Ambisi kita selangit. Pemerintah ingin AI jadi pilar utama. Bisnis berlomba adopsi. Tapi siapa yang mau bangun, mengelola, dan mengembangkan AI ini? Talenta kita belum siap. Ini bukan sekadar 'kurang orang', tapi 'kurang orang yang tepat'.

Pusat data hijau, misalnya. Ini tulang punggung keberlanjutan digital. Tapi butuh ahli rekayasa termal, efisiensi energi, dan tata kelola AI yang paham ESG. Kurikulum pendidikan kita? Jauh panggang dari api. Mahasiswa diajar apa, industri butuh apa, kok bisa beda jauh? Sistem pendidikan kita ini lambatnya minta ampun. Bagaimana mau mengejar ketertinggalan kalau fondasinya saja rapuh?
Adopsi Cepat, Kesiapan Lambat
Studi-studi independen, meski datanya tersebar, menunjukkan pola yang konsisten: adopsi AI di sektor keuangan, manufaktur, dan logistik melonjak. Artinya, perusahaan-perusahaan mulai pakai AI. Tapi ini seperti beli mobil sport tanpa punya SIM, apalagi mekanik yang bisa benerin kalau mogok.
"Kita membangun infrastruktur masa depan dengan mentalitas masa lalu, dan hasilnya adalah pondasi digital yang keropos."

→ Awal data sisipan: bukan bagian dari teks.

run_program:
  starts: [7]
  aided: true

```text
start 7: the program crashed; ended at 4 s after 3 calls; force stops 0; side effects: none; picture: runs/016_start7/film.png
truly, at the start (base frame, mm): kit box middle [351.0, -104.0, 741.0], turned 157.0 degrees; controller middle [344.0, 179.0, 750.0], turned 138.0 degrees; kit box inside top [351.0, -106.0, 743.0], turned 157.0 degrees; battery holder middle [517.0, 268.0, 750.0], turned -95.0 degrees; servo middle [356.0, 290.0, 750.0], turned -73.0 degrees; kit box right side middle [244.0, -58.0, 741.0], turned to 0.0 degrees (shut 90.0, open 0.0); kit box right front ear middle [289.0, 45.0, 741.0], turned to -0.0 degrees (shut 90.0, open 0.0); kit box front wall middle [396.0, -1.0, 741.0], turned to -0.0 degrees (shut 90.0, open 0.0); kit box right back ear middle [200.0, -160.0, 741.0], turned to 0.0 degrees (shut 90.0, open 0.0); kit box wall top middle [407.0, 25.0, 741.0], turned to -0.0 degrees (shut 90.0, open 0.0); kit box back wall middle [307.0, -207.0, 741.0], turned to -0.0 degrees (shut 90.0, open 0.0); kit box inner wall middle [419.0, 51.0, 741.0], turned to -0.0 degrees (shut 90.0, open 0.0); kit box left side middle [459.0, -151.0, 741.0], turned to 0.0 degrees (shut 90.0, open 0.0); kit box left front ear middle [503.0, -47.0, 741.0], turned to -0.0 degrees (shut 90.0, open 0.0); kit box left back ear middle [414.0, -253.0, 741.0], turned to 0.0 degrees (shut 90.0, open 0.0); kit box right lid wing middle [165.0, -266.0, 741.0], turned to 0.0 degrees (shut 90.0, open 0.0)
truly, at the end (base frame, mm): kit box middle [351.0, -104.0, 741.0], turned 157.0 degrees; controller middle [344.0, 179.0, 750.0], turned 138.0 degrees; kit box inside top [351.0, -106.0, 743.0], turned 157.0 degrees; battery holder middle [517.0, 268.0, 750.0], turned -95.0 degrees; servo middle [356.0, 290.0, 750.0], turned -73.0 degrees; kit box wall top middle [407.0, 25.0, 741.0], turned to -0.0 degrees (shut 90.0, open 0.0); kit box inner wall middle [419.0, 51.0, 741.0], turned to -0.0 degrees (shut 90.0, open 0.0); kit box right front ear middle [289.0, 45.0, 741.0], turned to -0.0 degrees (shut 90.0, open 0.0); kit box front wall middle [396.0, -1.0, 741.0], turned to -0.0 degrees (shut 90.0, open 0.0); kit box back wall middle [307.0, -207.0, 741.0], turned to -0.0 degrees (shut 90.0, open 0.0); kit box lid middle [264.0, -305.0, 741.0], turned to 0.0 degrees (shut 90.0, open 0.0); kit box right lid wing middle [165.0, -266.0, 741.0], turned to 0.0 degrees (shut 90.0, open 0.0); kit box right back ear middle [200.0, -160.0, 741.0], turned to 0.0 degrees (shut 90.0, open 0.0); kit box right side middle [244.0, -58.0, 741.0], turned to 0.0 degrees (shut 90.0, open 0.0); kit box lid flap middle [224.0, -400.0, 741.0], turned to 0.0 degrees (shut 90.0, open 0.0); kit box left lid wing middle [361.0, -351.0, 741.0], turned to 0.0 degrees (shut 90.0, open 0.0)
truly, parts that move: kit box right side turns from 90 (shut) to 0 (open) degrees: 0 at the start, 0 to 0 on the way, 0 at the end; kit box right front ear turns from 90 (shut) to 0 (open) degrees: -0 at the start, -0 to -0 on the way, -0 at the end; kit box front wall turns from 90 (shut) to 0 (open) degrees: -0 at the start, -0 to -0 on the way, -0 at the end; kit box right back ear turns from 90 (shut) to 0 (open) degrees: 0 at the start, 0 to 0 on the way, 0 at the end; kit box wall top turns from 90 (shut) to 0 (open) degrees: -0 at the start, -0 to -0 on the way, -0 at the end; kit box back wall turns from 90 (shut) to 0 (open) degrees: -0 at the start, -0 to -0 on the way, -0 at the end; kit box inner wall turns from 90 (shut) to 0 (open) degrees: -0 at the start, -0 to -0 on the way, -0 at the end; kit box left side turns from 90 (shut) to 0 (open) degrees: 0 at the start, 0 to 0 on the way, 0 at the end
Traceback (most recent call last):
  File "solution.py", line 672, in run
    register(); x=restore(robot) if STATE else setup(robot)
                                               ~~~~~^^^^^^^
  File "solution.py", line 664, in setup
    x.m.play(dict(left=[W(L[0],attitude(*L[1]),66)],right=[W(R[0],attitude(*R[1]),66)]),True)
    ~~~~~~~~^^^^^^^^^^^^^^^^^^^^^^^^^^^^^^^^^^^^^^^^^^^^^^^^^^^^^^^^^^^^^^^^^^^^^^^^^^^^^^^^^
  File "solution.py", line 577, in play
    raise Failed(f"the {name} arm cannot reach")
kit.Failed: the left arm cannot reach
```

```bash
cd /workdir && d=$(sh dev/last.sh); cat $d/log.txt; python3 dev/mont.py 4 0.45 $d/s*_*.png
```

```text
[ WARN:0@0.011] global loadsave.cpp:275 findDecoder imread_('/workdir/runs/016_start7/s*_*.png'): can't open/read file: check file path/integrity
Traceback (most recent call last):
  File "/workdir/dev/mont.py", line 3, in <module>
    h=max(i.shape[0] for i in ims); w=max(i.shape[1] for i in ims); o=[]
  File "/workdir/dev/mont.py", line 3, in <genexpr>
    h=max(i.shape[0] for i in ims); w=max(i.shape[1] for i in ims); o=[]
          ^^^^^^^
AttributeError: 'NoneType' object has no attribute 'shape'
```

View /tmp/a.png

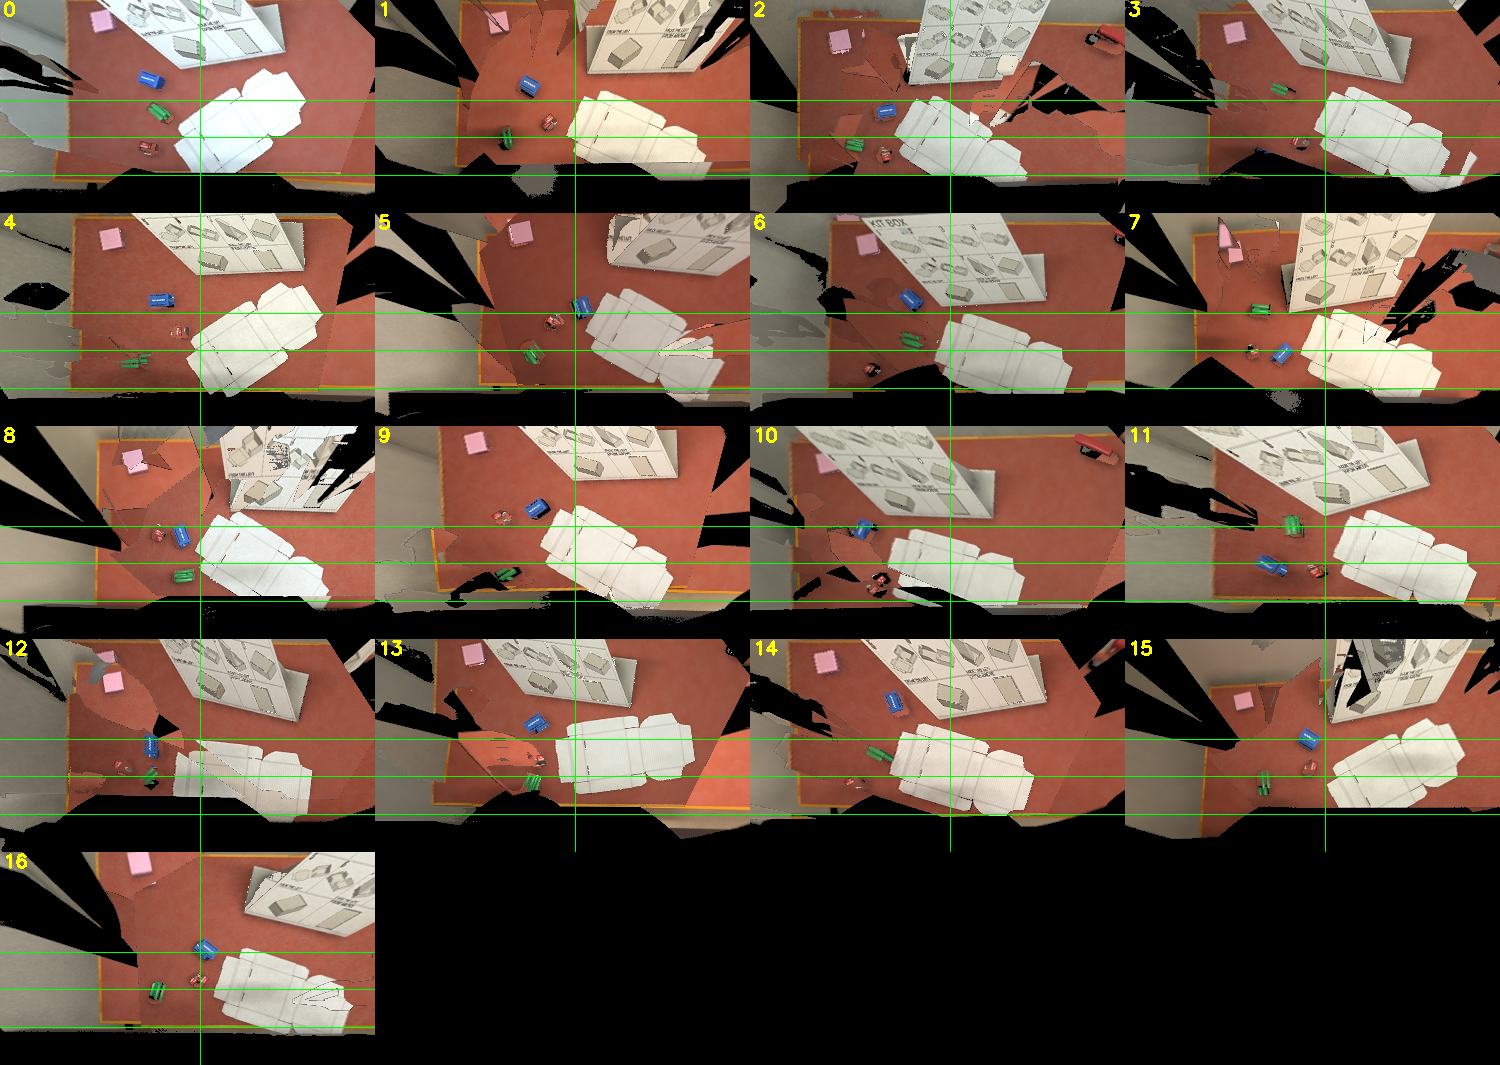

Ini bukan soal bisa pakai ChatGPT. Ini soal bisa membangun dan mengelola sistem AI kompleks yang dibutuhkan oleh pusat data modern dan industri 4.0. Kita butuh insinyur data, ilmuwan AI, ahli etika AI, dan spesialis keamanan siber. Bukan cuma user.

Solusi Bukan Sekadar Training Kilat
Jadi, apa solusinya? Bukan cuma kursus kilat atau bootcamp musiman. Itu cuma tambal sulam. Kita butuh revisi kurikulum pendidikan vokasi yang radikal. Libatkan industri secara langsung. Biarkan mereka bilang, "Kami butuh orang yang bisa ini dan itu," lalu kurikulum disusun berdasarkan itu.
Pemerintah juga harus jadi fasilitator. Insentif untuk perusahaan yang berinvestasi di pengembangan talenta internal. Kolaborasi dengan universitas asing yang memang unggul di bidang AI. Jangan cuma sibuk bikin regulasi sana-sini, tapi lupa menyiapkan manusianya.
Kalau ini dibiarkan, ambisi digital Indonesia cuma akan jadi mimpi basah. Kita akan jadi pasar besar bagi teknologi asing, tanpa kemampuan untuk jadi pemain utama. Ironis, kan?